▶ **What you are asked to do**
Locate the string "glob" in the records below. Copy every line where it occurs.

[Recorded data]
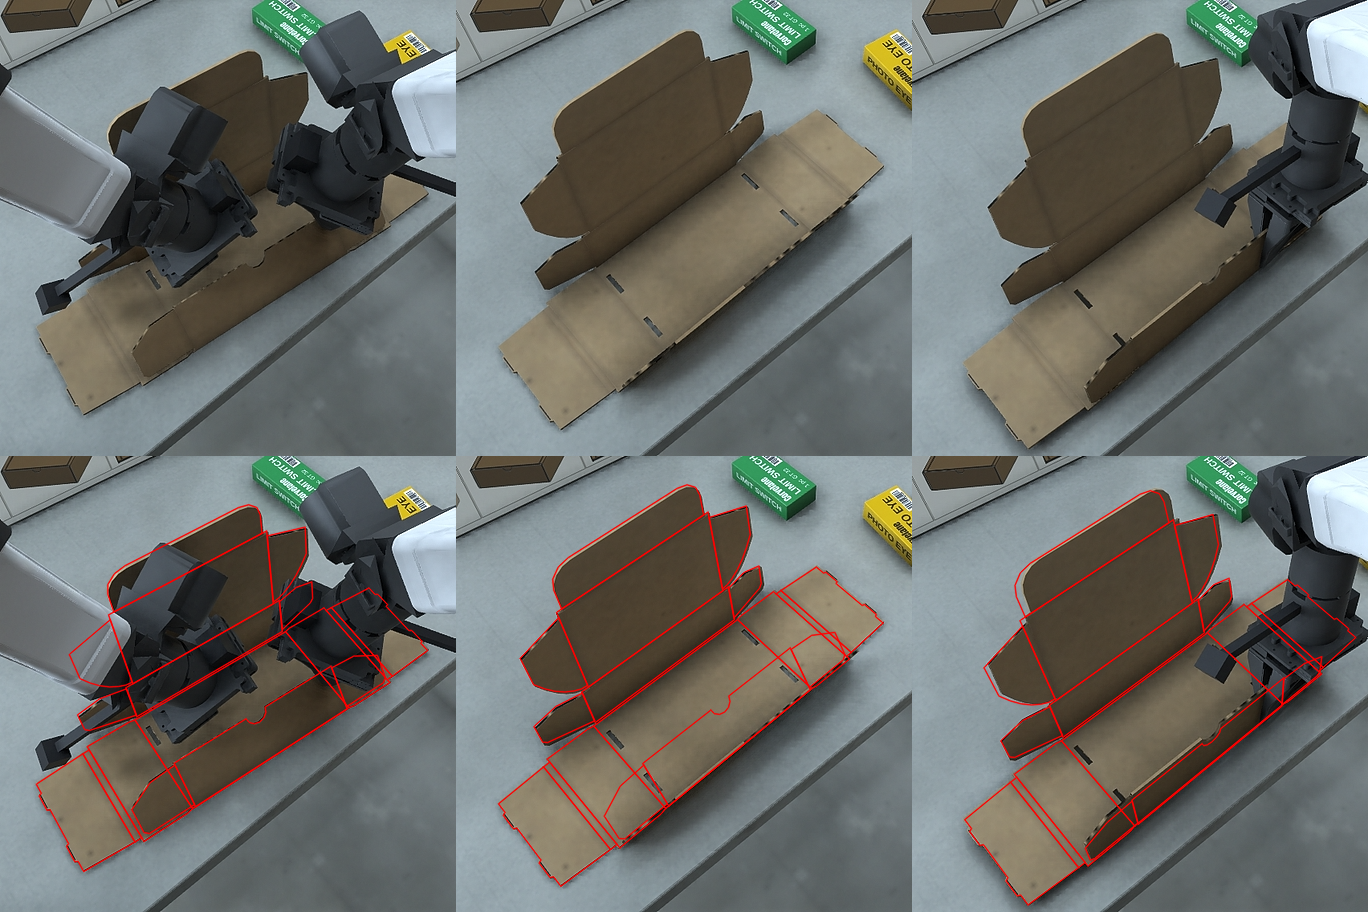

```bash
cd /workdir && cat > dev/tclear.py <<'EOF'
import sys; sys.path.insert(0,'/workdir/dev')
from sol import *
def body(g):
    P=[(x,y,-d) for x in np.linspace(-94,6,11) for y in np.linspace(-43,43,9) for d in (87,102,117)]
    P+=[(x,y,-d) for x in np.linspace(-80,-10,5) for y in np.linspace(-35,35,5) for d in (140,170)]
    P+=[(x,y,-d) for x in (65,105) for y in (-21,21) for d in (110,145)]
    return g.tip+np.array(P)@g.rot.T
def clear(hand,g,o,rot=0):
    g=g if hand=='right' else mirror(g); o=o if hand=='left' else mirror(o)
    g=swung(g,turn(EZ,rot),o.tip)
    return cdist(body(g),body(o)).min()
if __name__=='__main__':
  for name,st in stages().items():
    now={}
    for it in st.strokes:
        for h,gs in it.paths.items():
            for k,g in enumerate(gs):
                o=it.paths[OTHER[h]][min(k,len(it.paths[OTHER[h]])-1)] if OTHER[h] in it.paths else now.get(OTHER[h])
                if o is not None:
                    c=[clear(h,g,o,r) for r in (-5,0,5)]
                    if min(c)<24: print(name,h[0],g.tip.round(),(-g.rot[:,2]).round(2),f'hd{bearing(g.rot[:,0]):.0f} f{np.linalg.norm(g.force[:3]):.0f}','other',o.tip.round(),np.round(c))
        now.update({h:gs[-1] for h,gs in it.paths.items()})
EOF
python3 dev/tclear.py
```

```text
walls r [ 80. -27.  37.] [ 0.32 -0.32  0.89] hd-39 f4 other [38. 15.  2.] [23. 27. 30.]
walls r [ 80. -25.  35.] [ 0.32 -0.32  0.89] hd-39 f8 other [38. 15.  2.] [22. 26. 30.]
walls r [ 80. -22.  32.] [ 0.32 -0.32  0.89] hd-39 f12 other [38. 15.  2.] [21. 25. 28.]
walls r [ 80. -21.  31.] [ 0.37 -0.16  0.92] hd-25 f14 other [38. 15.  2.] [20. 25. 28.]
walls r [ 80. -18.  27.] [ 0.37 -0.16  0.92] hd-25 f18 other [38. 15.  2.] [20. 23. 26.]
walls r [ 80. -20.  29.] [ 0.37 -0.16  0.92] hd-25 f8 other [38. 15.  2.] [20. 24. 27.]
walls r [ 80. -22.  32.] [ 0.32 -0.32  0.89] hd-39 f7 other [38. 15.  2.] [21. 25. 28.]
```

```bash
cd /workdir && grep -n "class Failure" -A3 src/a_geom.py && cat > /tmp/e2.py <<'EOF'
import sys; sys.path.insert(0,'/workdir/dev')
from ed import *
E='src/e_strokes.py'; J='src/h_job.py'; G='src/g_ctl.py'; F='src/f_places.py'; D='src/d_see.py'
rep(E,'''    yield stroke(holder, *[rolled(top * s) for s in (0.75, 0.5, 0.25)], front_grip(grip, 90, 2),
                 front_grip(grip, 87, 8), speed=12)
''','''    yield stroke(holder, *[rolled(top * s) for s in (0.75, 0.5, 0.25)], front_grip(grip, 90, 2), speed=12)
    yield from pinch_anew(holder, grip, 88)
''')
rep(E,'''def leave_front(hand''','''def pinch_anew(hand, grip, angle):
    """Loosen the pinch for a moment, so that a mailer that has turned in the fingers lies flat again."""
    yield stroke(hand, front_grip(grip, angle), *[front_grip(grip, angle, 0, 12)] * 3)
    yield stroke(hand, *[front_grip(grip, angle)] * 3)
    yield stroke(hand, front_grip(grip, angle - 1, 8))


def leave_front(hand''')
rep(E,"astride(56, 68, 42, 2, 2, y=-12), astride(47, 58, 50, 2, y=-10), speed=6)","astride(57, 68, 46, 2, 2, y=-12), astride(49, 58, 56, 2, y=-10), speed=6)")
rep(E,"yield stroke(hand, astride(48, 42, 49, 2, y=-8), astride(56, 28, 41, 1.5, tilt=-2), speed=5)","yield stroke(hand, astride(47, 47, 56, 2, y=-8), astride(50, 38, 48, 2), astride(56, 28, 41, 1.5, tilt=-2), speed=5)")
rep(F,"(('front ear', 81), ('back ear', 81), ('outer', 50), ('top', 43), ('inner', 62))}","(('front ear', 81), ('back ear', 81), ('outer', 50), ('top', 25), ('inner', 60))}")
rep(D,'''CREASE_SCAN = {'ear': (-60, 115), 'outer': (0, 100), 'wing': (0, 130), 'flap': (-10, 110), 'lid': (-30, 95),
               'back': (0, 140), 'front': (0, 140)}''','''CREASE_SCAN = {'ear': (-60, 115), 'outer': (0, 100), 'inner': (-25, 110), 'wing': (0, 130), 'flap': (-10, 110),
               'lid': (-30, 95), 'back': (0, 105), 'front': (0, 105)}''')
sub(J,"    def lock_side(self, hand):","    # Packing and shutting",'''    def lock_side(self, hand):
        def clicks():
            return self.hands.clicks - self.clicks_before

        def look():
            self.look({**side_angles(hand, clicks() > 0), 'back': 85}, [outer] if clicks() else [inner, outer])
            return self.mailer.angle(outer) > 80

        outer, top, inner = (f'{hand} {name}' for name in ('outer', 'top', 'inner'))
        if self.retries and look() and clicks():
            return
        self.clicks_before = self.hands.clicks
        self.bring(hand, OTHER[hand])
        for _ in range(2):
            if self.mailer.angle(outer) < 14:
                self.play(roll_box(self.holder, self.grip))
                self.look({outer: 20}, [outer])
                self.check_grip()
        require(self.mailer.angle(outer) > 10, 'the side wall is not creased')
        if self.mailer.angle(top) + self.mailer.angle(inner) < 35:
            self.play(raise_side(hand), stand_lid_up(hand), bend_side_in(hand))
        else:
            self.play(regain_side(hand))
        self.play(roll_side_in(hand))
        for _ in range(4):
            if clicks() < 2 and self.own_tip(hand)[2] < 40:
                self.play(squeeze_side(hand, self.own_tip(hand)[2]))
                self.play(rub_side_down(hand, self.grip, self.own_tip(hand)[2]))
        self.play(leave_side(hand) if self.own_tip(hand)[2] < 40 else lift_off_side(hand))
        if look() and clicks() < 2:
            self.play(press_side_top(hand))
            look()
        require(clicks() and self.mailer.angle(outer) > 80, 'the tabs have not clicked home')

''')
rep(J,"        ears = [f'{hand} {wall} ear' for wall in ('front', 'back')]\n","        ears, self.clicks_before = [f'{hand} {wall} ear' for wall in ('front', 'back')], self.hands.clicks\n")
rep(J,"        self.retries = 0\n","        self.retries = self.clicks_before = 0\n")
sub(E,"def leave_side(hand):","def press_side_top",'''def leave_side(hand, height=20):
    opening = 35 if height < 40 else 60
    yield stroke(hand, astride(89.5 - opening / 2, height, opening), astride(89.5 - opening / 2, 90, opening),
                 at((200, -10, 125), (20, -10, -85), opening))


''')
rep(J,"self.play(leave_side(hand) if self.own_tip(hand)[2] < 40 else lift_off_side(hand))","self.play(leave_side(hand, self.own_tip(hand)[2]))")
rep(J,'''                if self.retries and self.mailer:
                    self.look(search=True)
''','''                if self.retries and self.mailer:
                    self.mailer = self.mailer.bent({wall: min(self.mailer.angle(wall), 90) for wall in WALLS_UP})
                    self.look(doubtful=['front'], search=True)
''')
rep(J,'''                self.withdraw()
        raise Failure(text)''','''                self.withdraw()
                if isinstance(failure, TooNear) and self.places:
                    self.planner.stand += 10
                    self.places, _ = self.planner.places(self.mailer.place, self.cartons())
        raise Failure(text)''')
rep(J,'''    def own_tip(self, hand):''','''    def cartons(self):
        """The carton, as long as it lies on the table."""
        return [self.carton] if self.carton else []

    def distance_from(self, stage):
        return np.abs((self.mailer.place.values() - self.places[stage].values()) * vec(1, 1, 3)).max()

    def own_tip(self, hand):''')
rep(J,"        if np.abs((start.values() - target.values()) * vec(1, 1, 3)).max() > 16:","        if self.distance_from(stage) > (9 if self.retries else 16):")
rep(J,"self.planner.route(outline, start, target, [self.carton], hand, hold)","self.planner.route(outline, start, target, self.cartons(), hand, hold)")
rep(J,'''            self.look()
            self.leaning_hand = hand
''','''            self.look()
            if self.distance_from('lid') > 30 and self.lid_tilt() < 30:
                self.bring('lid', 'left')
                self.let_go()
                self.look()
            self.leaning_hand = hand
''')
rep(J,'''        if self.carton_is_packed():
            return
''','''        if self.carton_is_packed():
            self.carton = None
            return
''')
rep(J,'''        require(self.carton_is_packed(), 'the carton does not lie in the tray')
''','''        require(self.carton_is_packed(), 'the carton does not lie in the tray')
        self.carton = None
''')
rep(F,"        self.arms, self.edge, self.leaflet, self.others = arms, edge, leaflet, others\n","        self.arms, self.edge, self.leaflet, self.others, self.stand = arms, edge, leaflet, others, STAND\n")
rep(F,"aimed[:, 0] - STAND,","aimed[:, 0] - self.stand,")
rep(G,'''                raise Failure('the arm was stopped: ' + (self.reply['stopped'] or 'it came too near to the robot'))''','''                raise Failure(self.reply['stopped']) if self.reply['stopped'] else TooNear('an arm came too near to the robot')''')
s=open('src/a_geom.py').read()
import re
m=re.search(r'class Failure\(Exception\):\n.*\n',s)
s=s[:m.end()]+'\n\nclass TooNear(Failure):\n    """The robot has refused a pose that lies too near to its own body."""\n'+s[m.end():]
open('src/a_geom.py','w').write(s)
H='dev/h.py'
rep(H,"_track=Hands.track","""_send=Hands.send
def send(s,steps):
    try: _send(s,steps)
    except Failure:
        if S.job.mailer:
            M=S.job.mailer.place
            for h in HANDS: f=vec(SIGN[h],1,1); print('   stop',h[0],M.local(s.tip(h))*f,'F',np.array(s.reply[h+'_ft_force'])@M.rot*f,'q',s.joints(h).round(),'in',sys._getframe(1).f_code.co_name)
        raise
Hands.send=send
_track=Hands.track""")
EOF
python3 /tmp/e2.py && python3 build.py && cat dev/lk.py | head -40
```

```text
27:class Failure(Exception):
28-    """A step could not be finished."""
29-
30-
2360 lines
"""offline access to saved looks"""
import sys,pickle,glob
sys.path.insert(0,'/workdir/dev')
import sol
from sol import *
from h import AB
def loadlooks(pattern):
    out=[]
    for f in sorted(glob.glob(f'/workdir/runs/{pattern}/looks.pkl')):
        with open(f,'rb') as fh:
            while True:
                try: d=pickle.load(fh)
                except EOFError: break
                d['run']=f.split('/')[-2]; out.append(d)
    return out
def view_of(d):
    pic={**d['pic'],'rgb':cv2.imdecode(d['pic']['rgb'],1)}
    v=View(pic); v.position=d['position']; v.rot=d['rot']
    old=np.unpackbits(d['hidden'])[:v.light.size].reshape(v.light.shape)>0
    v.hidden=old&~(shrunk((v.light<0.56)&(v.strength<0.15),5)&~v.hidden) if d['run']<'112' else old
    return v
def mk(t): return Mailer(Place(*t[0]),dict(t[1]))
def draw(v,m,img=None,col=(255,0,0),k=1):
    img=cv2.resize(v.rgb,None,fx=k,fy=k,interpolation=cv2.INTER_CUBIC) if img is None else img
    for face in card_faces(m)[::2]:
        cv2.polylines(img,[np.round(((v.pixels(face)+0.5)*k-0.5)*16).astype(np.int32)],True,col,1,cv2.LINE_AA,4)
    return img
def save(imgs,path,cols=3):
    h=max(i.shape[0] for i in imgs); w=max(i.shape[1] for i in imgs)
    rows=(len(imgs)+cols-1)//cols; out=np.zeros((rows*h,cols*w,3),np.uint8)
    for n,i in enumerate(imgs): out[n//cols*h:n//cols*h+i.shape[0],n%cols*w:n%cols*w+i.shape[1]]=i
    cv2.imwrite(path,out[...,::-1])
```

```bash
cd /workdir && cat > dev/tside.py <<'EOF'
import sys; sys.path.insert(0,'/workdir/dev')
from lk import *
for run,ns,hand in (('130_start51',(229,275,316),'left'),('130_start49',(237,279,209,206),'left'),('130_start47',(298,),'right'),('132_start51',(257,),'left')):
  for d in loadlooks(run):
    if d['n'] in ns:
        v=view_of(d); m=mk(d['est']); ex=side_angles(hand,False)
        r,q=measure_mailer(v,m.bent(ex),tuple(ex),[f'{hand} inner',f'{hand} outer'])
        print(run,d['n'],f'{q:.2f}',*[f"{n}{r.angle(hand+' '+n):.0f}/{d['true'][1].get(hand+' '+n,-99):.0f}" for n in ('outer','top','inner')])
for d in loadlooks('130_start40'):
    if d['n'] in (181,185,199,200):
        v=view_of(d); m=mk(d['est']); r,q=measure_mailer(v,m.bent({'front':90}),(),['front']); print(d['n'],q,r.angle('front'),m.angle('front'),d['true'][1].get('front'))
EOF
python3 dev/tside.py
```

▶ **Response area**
import sys,pickle,glob
    for f in sorted(glob.glob(f'/workdir/runs/{pattern}/looks.pkl')):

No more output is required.